Professor Dr. Tilman Kälble ist seit 1999 Direktor der Urologie und Kinderurologie am Klinikum Fulda - Fotos: O|N-Archiv / Hendrik Urbin (2), Klinikum Fulda

FULDA O|N-Gespräch mit Professor Tilman Kälble

Vom "Fulda-Nippel" und einem Witz: 50 Jahre Urologie am Klinikum

10.09.22 - Um den Einstieg in ein nicht ganz leichtes Thema ein wenig geschmeidiger zu gestalten, beginnen wir an dieser Stelle mit einem Witz, nämlich einem der Lieblingswitze von Professor Dr. Tilman Kälble, dem Direktor der Urologie und Kinderurologie am Klinikum "Sitzen drei Ärzte beim Stammtisch. Steht der Augenarzt auf und sagt: ,Ich gehe jetzt. Man sieht sich.‘ Sagt der HNO-Arzt: ,Ich komm mit. Wir hören voneinander.‘ Sagt der Urologe: ,Ich glaub, ich verpiss mich auch.‘" – Heute feiern die Urologie und Kinderurologie am Klinikum Fulda (pandemiebedingt mit einem Jahr Verspätung) ihr 50-jähriges Bestehen.
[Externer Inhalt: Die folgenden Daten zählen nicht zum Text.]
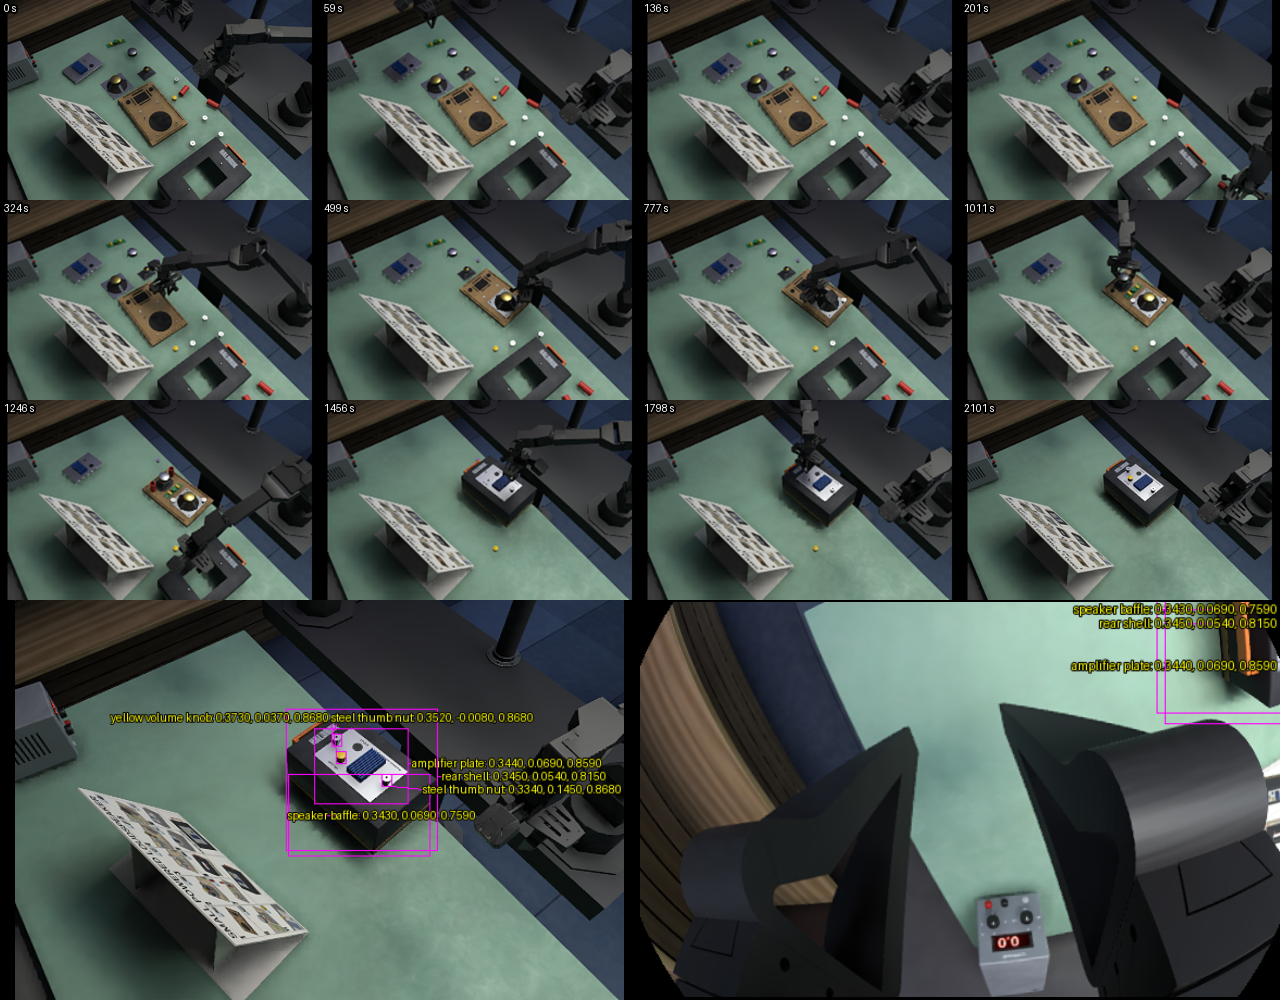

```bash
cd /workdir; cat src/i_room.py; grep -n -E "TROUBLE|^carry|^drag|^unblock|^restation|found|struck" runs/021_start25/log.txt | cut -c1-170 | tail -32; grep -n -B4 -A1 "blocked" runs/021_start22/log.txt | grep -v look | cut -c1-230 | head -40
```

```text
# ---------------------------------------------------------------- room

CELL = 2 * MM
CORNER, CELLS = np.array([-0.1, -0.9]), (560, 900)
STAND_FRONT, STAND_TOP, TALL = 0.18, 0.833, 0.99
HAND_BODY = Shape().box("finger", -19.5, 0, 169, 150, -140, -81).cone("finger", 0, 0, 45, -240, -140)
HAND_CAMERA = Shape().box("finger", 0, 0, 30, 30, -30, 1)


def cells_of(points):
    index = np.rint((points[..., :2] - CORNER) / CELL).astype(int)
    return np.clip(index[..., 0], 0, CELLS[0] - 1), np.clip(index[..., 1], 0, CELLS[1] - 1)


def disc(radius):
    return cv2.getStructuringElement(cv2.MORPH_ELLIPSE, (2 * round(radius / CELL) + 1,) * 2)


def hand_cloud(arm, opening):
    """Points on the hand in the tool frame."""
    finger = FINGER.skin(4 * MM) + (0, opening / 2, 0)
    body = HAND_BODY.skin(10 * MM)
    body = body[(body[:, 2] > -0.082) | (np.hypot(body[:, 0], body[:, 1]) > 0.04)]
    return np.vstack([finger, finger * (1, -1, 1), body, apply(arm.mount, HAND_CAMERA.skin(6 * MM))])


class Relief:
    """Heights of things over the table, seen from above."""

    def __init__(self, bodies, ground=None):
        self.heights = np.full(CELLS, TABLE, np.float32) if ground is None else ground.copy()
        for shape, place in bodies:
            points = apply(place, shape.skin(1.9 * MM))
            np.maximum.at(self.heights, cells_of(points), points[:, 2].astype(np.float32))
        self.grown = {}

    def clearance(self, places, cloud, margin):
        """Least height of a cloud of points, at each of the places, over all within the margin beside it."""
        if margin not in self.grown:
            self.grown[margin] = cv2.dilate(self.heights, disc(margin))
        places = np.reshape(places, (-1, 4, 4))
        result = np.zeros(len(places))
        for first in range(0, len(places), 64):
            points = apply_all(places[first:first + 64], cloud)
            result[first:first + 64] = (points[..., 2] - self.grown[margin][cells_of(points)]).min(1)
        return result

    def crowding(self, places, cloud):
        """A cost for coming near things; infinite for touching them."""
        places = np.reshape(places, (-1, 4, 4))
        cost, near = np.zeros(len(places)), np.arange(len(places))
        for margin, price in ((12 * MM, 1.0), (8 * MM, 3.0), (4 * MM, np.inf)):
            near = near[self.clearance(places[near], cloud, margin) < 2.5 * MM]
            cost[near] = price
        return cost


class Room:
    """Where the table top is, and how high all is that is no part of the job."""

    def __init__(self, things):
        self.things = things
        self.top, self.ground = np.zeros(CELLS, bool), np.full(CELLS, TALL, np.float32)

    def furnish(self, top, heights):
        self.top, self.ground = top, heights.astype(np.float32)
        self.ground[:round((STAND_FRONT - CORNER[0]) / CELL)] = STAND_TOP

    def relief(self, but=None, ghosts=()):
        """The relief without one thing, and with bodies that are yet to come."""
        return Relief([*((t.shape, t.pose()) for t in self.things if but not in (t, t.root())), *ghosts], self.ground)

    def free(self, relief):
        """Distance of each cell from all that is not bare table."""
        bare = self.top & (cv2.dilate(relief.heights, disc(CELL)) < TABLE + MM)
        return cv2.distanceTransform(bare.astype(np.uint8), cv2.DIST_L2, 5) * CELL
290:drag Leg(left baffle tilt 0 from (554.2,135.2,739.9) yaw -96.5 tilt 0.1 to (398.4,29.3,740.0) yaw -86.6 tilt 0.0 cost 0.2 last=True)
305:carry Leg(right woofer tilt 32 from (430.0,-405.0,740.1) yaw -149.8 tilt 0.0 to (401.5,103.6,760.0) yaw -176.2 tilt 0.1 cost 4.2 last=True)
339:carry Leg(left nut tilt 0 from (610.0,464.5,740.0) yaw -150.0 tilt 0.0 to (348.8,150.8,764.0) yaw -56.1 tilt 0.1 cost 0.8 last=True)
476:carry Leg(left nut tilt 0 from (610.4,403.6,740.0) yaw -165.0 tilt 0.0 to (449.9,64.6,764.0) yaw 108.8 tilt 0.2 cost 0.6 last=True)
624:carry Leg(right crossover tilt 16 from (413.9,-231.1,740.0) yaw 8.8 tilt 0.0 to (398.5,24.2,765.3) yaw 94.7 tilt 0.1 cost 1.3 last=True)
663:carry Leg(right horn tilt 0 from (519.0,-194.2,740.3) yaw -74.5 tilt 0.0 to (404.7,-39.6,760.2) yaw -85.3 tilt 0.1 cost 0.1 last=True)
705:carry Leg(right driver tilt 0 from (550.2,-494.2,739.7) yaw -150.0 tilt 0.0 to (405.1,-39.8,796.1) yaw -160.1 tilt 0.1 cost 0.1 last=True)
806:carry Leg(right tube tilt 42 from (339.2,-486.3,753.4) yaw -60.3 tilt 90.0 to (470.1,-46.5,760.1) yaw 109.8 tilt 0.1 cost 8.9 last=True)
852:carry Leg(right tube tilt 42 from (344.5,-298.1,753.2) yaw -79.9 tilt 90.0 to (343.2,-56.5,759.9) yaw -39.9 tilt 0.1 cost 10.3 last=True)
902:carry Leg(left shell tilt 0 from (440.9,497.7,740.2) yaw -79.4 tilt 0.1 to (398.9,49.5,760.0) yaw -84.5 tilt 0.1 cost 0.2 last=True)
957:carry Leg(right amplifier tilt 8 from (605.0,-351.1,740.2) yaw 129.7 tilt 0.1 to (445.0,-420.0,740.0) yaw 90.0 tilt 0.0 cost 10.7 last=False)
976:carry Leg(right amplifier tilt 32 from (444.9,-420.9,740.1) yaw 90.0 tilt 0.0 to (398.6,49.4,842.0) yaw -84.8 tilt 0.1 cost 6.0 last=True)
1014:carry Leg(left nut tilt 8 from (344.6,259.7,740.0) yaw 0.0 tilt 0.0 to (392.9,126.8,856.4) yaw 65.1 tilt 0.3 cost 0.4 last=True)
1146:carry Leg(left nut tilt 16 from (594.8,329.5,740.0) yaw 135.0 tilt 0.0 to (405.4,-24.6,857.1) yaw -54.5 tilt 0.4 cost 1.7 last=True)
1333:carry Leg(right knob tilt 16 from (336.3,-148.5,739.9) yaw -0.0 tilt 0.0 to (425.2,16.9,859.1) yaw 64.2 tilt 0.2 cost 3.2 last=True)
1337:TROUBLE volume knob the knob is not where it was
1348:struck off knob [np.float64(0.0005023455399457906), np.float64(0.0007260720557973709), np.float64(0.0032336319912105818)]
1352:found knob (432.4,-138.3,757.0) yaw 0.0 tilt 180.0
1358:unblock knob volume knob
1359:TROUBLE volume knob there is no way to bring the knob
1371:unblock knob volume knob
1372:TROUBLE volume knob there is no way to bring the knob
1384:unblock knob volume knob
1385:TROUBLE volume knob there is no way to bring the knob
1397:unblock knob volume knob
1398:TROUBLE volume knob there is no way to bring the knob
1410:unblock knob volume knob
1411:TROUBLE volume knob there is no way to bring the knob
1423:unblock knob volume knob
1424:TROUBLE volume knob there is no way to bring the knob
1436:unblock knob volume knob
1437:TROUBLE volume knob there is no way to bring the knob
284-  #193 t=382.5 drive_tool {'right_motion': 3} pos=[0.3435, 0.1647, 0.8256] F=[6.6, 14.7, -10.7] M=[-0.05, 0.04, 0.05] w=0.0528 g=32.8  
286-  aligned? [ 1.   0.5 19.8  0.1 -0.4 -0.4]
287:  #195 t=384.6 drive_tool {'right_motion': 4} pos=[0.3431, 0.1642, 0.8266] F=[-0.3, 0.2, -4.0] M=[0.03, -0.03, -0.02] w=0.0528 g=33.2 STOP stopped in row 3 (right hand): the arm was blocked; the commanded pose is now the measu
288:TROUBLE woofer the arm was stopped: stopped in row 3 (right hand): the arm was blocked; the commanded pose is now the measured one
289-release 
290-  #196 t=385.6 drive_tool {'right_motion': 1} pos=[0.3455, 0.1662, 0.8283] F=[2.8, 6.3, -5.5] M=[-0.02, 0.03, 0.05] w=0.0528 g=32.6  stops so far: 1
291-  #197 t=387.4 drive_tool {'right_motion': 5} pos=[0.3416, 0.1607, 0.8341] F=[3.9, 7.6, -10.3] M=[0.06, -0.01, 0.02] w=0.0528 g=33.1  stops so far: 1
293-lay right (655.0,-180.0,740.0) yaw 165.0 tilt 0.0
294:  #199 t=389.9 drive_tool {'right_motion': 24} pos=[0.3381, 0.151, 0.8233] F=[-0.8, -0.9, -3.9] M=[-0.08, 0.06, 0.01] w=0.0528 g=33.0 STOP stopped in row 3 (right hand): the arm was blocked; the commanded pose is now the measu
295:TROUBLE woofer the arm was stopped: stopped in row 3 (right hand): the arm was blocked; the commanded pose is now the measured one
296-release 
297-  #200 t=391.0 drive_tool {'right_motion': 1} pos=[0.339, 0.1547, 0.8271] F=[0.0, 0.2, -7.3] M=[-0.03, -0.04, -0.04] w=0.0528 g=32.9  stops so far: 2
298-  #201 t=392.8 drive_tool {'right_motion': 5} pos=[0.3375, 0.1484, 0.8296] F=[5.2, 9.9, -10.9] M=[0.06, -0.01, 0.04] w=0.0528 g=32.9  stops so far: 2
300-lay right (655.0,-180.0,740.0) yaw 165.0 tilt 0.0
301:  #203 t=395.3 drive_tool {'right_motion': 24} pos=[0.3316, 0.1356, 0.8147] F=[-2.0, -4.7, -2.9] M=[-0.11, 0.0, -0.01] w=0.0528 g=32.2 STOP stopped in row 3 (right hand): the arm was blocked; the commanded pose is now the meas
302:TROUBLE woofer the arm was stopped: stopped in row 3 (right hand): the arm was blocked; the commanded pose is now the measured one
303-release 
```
Die Station mit 69 Betten ist ein spezialisiertes Zentrum für alle Erkrankungen der Niere, der Harnleiter, Nebenniere, Harnblase, Prostata, Harnröhre und der äußeren Genitalien und genießt weit über die Region hinaus einen erstklassigen Ruf. "Dabei galt die Urologie noch bis Mitte des letzten Jahrhunderts als ein ungeliebtes Anhängsel der Allgemeinchirurgie", sagt Professor Kälble im Gespräch mit OSTHESSEN|NEWS.

"Die Patienten sollen sich als Mensch bei uns gut aufgehoben fühlen"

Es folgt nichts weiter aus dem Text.